Ross Clark Ross Clark

The reason Kamala Harris lost

Kamala Harris's campaign put too much focus on abortion rights (Getty)

Whatever you think of Donald Trump, watching the mood change in the BBC’s election studio has been delicious. It was like a New Orleans funeral in reverse – a carnival turning a corner and transforming into a wake. This was supposed to be a historic night. But then it wasn’t just the BBC. The liberal media have been at it for days. There was supposed to be a last-minute surge in support for Kamala Harris, driven by record turnout of women coming out to fight for their rights.

The idea that American voters would be steered by anything other than their own personal economic circumstances was foolish

This was pure hubris. To think that the US election was going to turn on the touchstone liberal issue of abortion (sorry, ‘reproductive rights’) was nothing more than wishful thinking on the part of the many commentators and academics wheeled out to make that point. Listening to them, you would never think that a third of US women consider themselves to be pro-life, or that only 42 per cent of them believe in abortion on demand in all circumstances. Yet Kamala Harris’s campaign worked on the presumption that abortion was pretty much the most important, unifying issue for all decent Americans; the cancellation of Roe v. Wade a national calamity. Actually, Donald Trump is not trying to ban abortion anyway – only to devolve the issue to individual states.

It will be sobering for Democrats to remember that it was one of their campaigns (that of Bill Clinton in 1992) which came up with the slogan ‘It’s the economy, stupid’. The idea that American voters would be steered by anything other than their own personal economic circumstances was foolish. The US is not in recession and has, in fact, recovered more strongly than Britain or the Eurozone since the pandemic. Yet that has not protected Americans from the beast of inflation – an issue which helped win the 1980 election for Ronald Reagan after he called it ‘as deadly as a sniper’. Yet again, the liberal-left has underestimated the size and feeling of America’s working class. If you are a low-income worker, illegal immigration is a very, very big issue. It helps undercut your wages and undermines your livelihood. You are going to punish any administration which has shown weakness on this issue.

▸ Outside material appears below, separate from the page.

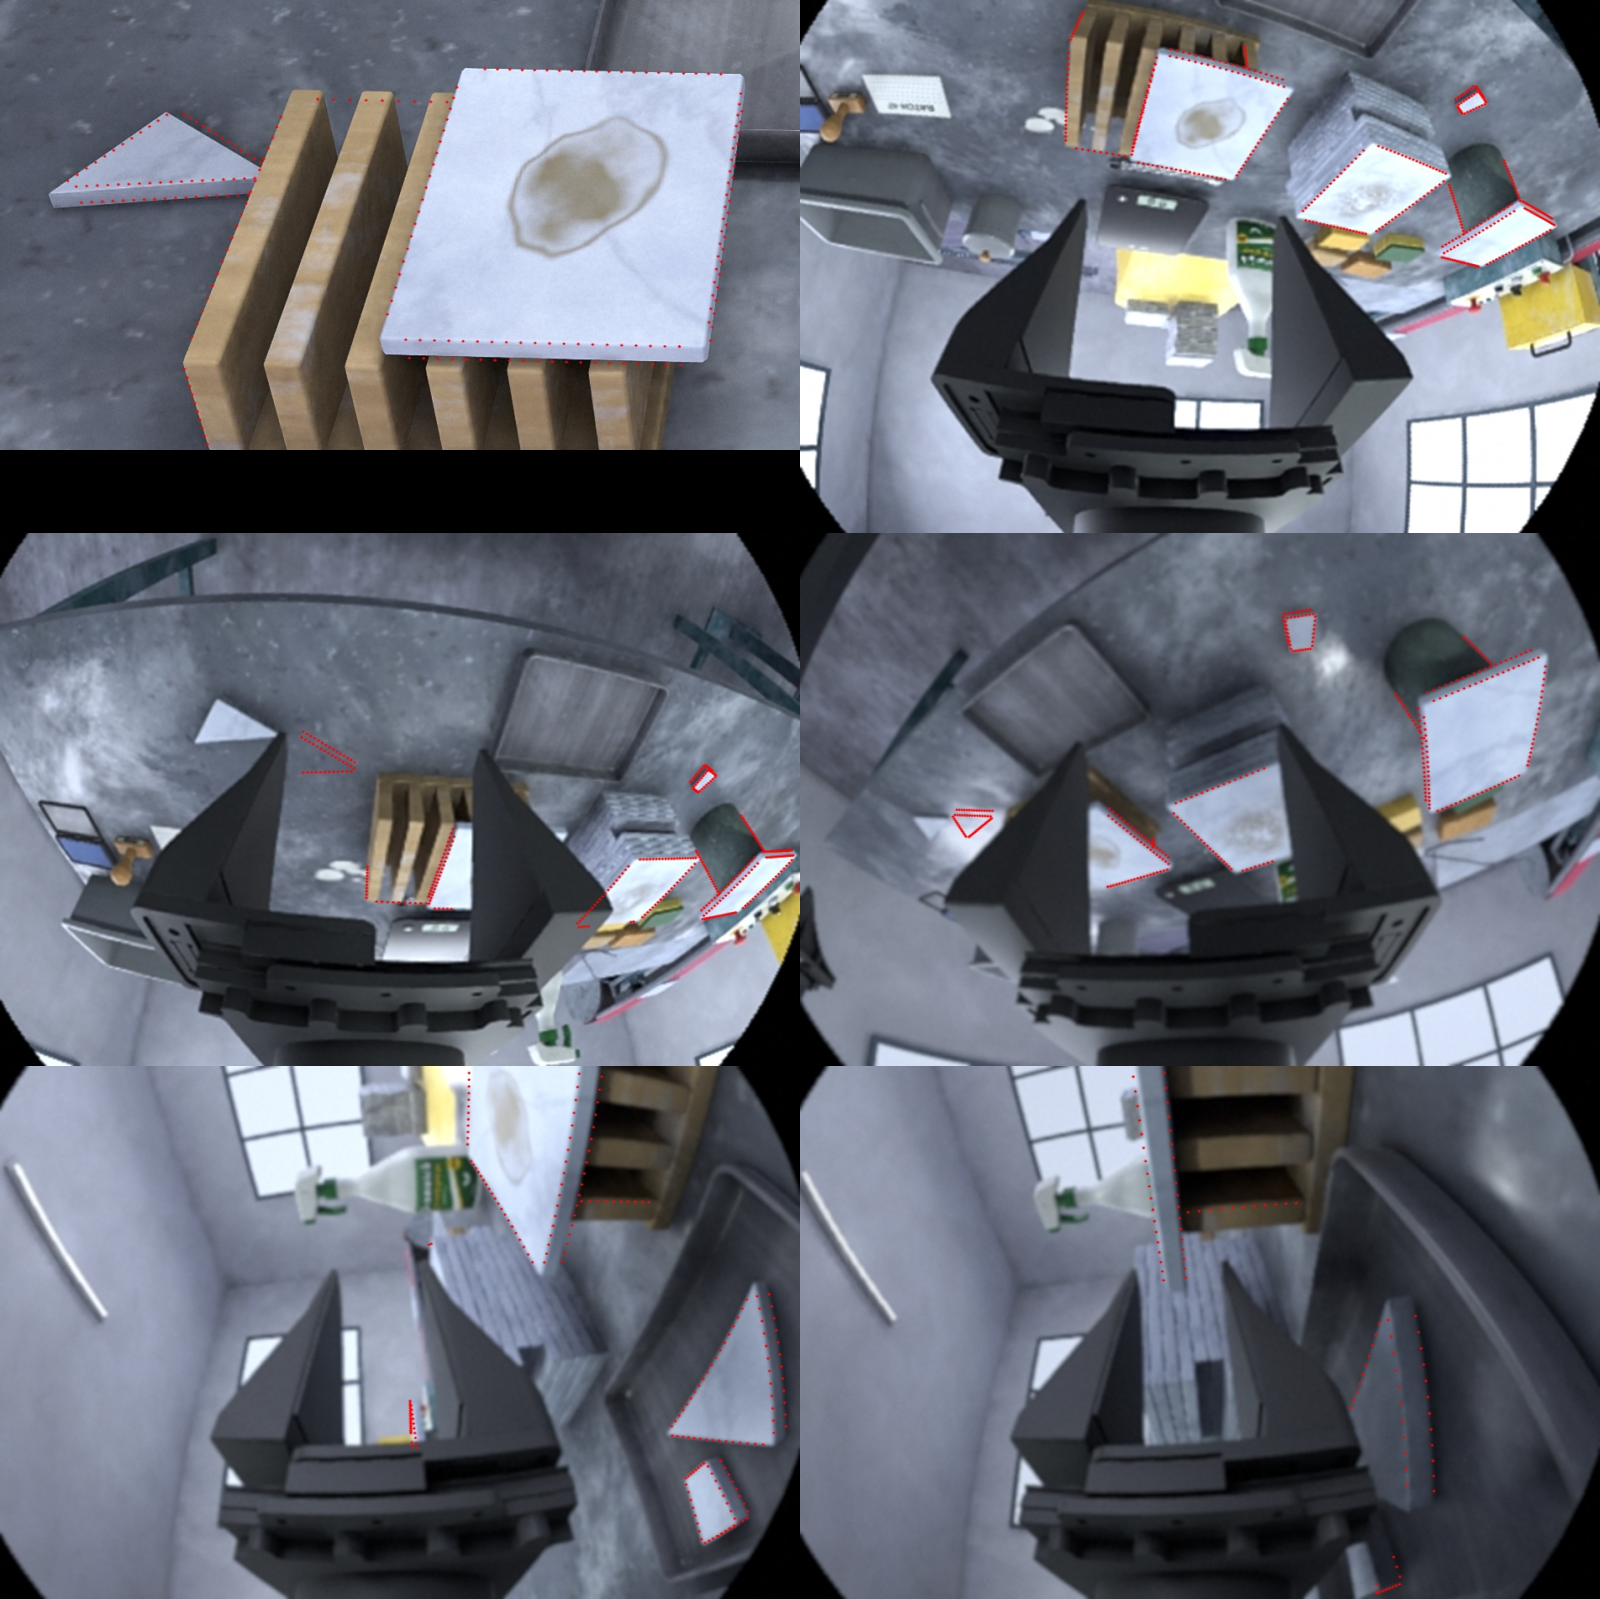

Joe Biden didn’t win four years ago because Americans suddenly decided that they shared the liberal values of the Democratic elite. On that occasion, too, the US public were punishing an administration which they felt had injured their personal finances – thanks to the economic collapse which accompanied Covid. In 2024, it is a case of ‘come back Trump, all has been forgiven’ – or at least he is now trusted to make a better fist of handling the economy and controlling migration than is Biden’s vice president.

Are there some voters who are appalled by Trump’s offensive manner? Of course. If he could stop himself insulting everyone who crosses his path, he might be enjoying a more emphatic victory. Did Kamala Harris win over any voters through her stances on liberal issues? Of course. But the real America is a different place than the imagined America of the liberal-left. That was obvious in 2016, yet it was quickly and sadly forgotten by Democrats.